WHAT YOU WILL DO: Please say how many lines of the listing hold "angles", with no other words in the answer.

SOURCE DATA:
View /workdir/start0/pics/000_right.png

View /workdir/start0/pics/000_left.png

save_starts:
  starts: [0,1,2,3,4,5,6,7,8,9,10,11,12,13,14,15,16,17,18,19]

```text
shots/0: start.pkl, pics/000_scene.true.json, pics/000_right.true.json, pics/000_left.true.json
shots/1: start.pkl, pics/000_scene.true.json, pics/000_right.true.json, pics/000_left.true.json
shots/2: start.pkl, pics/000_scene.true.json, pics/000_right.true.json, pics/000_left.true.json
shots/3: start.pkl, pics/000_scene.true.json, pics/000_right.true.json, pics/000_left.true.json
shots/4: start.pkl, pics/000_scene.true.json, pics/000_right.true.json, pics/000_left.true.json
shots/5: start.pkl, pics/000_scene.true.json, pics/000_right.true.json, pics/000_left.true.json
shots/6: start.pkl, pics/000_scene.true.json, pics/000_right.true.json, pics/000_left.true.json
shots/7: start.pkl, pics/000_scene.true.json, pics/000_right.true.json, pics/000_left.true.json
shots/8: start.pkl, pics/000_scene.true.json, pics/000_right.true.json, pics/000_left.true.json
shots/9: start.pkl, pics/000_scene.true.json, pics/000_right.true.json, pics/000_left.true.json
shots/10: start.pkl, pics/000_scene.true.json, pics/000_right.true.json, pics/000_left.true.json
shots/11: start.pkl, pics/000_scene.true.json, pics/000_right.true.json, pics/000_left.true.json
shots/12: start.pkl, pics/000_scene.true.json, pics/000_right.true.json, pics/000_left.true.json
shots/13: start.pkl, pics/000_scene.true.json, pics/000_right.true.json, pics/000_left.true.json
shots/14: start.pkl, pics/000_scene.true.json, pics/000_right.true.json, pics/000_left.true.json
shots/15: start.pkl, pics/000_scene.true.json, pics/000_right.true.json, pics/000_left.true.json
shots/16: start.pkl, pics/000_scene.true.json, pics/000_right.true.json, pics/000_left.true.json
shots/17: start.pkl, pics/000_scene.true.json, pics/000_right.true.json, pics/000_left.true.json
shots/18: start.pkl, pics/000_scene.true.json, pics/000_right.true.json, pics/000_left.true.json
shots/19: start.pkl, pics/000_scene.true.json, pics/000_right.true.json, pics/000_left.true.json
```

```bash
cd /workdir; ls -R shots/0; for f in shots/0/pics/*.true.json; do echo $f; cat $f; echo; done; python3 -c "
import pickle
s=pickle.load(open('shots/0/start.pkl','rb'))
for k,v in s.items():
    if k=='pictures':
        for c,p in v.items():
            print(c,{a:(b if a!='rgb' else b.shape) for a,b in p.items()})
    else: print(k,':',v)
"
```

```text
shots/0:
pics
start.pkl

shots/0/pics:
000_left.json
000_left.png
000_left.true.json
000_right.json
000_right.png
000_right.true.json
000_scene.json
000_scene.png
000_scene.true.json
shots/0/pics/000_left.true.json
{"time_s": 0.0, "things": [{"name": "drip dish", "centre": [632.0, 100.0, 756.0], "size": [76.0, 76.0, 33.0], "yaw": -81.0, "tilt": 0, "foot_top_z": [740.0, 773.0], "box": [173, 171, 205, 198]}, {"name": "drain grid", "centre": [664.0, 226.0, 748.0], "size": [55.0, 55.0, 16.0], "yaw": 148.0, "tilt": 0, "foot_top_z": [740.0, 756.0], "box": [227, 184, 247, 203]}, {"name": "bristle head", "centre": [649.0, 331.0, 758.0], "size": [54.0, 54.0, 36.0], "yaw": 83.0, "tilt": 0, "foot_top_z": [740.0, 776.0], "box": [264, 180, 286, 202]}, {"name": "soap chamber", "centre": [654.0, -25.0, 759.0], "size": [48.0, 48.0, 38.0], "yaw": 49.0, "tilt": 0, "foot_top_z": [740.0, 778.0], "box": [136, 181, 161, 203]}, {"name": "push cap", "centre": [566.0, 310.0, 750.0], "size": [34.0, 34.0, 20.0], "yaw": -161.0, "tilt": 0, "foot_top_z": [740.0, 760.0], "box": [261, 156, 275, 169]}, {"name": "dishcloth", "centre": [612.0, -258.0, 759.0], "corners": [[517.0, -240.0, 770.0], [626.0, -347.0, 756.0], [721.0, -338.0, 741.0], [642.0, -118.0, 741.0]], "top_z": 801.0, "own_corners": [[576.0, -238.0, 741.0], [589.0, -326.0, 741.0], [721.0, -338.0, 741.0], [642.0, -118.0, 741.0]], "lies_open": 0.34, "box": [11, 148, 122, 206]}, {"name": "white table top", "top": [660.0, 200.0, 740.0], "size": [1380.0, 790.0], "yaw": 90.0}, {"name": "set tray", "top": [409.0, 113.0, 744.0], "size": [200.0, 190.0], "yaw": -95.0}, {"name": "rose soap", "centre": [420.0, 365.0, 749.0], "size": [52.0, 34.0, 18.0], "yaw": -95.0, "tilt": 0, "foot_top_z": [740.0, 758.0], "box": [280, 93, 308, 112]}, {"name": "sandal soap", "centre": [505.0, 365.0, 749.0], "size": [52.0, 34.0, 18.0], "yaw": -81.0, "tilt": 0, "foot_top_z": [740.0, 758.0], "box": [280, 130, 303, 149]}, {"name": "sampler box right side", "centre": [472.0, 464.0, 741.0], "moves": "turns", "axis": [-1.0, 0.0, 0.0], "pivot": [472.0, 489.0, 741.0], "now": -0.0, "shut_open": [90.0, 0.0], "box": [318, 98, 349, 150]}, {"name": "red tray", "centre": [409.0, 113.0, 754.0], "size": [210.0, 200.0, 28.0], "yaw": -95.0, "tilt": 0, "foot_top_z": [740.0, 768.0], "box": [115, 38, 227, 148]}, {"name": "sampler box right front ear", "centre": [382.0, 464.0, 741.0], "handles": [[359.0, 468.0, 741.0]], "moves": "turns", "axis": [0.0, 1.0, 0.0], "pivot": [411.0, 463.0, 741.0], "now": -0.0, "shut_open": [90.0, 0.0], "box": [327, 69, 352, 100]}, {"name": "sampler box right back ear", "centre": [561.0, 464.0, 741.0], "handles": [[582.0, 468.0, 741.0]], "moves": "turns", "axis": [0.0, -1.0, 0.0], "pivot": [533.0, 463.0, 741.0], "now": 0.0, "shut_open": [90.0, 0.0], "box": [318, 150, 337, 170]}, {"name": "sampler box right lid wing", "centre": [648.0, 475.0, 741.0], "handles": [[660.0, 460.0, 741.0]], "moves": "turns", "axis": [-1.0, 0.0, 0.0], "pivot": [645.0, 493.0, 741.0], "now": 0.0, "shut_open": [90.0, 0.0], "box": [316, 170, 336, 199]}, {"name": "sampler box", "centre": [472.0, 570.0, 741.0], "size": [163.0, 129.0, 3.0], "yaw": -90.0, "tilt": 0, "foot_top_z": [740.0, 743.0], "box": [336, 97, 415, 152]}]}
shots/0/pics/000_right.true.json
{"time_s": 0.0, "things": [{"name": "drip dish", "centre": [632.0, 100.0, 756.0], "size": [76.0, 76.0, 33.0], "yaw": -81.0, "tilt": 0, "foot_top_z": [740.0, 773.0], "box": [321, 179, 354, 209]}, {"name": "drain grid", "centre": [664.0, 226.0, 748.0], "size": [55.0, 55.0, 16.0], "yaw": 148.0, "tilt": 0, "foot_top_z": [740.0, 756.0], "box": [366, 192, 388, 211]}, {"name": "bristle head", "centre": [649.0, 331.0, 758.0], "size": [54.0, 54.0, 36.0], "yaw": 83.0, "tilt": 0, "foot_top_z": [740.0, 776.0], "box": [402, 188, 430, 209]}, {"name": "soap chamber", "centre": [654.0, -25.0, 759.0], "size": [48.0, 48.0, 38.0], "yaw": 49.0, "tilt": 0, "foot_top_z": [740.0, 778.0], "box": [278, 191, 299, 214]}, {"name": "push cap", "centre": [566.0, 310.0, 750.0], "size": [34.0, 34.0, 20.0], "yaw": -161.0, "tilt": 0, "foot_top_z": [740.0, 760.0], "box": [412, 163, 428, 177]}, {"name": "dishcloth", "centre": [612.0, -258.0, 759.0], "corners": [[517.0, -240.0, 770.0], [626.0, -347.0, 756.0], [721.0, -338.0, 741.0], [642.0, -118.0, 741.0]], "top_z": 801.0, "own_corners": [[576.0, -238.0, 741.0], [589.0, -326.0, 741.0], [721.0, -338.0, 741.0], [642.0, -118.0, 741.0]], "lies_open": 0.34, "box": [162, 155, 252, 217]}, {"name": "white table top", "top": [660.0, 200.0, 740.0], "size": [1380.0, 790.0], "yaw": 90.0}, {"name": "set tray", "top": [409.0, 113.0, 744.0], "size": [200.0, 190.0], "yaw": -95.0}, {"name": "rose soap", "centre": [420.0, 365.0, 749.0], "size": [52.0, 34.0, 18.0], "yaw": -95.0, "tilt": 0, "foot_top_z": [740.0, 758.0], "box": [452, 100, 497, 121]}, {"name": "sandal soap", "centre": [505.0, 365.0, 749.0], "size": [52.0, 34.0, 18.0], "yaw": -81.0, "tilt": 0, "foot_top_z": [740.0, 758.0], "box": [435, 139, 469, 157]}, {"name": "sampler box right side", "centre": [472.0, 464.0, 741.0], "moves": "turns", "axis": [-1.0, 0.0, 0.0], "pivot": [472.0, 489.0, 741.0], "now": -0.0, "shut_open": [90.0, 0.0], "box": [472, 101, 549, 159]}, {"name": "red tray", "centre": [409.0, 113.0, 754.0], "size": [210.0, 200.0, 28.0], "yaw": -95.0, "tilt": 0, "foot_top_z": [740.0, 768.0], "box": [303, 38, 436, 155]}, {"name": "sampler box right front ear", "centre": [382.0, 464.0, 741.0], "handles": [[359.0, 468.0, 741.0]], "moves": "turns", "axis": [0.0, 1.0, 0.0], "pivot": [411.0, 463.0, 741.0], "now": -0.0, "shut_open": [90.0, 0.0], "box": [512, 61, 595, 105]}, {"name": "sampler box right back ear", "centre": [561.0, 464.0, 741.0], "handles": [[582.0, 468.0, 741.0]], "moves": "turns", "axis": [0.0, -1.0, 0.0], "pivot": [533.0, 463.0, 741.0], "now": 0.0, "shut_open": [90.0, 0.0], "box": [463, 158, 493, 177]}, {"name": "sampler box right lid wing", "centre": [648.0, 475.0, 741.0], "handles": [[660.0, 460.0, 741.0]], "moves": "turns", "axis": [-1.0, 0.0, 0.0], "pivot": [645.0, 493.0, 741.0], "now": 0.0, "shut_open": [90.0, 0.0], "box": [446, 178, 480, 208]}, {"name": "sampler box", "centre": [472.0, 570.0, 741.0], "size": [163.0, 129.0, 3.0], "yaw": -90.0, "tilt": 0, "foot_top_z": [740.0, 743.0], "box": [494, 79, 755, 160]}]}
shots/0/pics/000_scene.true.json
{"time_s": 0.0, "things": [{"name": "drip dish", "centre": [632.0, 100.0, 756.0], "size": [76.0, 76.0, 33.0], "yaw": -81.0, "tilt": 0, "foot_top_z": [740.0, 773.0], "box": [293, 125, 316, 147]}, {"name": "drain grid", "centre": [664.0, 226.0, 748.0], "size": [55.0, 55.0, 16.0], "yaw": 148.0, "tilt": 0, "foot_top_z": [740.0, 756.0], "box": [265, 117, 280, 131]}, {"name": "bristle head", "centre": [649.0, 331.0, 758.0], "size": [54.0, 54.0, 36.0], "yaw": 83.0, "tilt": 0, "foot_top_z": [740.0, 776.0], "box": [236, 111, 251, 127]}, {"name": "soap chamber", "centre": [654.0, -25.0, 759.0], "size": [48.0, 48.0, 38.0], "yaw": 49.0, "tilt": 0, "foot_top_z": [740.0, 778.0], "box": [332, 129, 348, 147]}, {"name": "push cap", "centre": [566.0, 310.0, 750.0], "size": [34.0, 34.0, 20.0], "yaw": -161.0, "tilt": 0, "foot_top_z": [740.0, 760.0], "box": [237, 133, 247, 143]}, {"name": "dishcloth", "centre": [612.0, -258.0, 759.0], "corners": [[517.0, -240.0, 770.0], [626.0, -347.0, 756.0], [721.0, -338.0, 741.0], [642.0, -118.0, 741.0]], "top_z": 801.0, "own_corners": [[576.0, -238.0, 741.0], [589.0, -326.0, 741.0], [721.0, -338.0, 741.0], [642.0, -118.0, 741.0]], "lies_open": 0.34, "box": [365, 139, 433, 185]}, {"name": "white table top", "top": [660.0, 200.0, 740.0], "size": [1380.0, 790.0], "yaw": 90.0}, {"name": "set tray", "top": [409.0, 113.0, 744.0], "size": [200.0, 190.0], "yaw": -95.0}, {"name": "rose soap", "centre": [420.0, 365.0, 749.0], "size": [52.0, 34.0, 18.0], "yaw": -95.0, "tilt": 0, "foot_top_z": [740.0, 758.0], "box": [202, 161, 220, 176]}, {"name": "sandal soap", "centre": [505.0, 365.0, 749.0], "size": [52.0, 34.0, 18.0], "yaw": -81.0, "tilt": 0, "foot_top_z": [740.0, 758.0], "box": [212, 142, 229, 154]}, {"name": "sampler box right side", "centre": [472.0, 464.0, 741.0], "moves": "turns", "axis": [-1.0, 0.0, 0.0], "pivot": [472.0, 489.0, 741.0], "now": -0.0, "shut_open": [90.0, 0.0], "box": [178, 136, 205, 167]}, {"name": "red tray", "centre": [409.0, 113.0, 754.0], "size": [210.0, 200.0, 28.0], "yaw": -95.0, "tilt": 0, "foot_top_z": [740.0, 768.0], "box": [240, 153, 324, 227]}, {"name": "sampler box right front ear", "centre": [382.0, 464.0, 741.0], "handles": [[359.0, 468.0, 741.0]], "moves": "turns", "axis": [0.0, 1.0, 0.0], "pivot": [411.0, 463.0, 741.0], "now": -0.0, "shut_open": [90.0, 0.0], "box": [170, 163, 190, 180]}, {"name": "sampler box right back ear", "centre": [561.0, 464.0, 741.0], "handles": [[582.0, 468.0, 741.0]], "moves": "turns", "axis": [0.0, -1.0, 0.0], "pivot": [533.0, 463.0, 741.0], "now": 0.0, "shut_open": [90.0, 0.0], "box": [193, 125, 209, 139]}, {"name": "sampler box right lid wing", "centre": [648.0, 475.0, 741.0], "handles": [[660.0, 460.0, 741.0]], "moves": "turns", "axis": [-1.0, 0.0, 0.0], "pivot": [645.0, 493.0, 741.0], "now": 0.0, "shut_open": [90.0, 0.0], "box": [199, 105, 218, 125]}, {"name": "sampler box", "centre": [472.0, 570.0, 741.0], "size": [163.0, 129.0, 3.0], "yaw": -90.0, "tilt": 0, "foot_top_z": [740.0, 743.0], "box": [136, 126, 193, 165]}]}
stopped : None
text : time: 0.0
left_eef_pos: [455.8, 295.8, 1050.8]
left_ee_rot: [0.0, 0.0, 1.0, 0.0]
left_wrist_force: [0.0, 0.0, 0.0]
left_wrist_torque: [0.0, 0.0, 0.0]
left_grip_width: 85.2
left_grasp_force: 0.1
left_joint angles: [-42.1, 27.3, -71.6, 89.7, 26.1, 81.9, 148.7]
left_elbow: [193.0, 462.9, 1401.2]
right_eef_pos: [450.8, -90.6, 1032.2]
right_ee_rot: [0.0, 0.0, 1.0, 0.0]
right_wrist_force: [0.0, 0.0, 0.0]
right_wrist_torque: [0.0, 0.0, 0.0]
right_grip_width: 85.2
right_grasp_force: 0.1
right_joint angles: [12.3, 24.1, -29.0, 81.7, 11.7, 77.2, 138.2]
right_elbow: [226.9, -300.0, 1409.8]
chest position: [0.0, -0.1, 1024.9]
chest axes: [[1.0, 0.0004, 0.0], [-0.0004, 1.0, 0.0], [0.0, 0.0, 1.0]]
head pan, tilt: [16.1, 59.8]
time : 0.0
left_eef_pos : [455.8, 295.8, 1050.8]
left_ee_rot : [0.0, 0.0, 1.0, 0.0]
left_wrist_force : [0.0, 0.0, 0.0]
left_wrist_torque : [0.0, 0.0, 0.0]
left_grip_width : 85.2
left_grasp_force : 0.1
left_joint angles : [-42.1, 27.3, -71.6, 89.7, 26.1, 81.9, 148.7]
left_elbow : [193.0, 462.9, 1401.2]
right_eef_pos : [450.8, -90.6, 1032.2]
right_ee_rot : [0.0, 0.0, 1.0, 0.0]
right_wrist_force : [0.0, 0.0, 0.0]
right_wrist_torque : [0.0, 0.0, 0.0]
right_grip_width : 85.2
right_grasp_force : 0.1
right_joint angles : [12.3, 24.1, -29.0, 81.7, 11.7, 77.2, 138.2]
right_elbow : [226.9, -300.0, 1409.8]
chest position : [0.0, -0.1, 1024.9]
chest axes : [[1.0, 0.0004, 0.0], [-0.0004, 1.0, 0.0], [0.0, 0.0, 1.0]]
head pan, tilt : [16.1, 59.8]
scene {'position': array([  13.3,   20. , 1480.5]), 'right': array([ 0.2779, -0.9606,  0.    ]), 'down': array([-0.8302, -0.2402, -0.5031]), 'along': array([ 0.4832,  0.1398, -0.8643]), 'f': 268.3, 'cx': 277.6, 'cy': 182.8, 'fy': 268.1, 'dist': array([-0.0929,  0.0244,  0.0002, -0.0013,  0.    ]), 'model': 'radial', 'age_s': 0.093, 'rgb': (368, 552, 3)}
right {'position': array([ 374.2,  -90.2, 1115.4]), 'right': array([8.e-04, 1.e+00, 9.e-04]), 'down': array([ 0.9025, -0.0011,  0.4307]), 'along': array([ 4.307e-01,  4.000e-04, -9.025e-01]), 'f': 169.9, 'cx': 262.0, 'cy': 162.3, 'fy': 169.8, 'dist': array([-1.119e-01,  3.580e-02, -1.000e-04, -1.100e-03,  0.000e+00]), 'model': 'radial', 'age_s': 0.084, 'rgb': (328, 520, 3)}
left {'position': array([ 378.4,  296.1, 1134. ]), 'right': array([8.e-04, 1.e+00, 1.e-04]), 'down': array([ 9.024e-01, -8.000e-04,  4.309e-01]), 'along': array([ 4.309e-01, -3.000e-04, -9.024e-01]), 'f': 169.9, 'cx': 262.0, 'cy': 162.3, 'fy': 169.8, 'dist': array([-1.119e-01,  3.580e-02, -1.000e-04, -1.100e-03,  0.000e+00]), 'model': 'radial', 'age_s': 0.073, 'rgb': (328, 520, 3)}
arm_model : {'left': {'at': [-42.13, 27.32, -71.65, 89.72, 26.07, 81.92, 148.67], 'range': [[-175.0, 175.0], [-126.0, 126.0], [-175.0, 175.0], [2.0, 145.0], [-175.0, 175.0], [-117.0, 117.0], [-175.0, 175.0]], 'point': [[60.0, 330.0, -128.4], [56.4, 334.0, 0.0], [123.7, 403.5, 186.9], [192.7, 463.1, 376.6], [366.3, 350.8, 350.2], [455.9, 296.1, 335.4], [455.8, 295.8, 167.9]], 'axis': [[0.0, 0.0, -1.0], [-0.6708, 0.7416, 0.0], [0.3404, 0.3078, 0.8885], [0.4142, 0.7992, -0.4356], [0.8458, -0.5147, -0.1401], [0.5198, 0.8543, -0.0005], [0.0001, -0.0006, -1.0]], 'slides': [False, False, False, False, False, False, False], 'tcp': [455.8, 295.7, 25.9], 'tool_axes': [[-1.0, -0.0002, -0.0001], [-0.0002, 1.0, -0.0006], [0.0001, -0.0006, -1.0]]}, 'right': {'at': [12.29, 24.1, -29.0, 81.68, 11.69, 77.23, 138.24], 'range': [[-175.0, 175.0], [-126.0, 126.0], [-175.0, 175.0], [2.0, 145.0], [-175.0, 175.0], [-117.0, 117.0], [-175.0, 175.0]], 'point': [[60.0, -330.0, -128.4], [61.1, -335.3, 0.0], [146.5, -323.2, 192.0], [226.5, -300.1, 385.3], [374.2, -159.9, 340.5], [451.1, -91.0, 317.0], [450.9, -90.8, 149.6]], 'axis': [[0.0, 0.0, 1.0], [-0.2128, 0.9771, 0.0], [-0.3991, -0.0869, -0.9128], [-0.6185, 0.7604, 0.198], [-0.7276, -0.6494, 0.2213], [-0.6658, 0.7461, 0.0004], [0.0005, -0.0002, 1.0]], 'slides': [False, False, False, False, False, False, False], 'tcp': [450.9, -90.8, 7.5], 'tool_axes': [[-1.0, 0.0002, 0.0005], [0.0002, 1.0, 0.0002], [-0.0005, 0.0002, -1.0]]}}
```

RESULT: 4